In an increasingly competitive business landscape, change is the only constant. One would think that keeping pace would be easy considering the mountains of data companies have at their disposal. However, this hasn’t been the case historically. In fact, most organizations haven’t been able to reach a transformative level with their data initiatives.
Now that we’re one-third of the way through 2019, it’s worth asking: Has anything changed?
Let’s discuss four key business intelligence trends to keep an eye on as the year unfolds.
Data Democratization Goes from Cutting-Edge to Mainstream
There’s simply too much data these days for experts to act as the gatekeepers to knowledge — at least, if a company wants to be agile and stay ahead of their competition. Business leaders are sold on the merits of data — but so far that hasn’t translated into broader data access.

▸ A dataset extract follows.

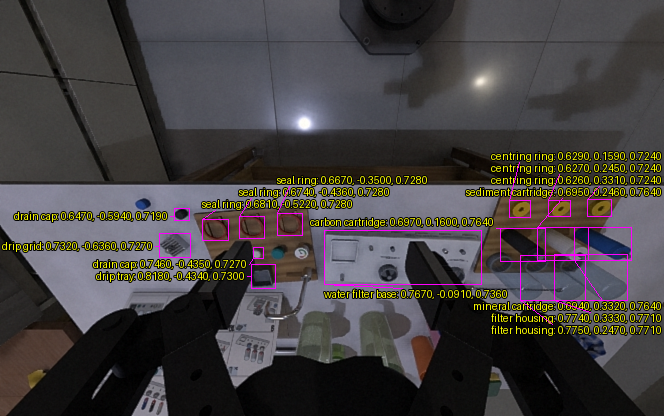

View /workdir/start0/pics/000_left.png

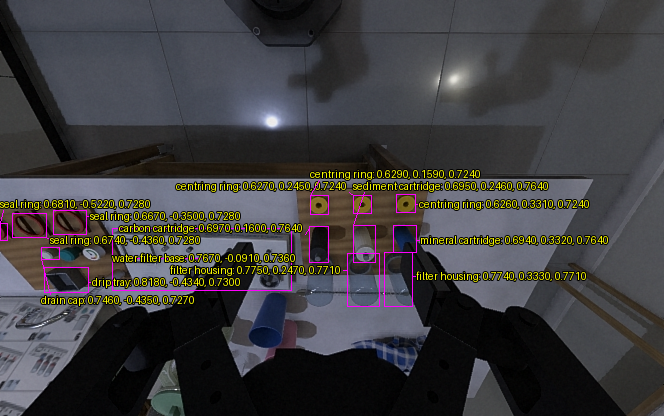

This year marks the rise of the citizen data scientist, and it’s in part thanks to user-friendly tools that allow for ad-hoc searches and real-time answers. The other half of the matter relates to data literacy. Organizations that promote and achieve effective data-related communication will adopt new tools and processes with ease while those that plow on without a shared understanding will struggle.
Increased Consumerization of Analytics
Historically, business intelligence was only practiced by large enterprises with extensive resources. This was because legacy software was expensive, and collecting data before the advent of the cloud required costly on-premises hardware. These obstacles are no longer in place, and we’re seeing businesses of all sizes and budgets incorporate data to inform their decisions and innovations. And because of the plethora of tools available, organizations don’t have to opt for a comprehensive suite if all they need are niche solutions.
Multi and Hybrid-Cloud Deployments Become the New Norm
Perhaps no invention sans the internet has affected our daily lives more than the cloud. When it comes to analytics, the cloud makes insights possible. Without it, organizations would have to resort to on-premises tech to store their increasing volumes of data. But the shift we’re witnessing now isn’t the move to the cloud, but rather the move to multi and hybrid cloud strategies.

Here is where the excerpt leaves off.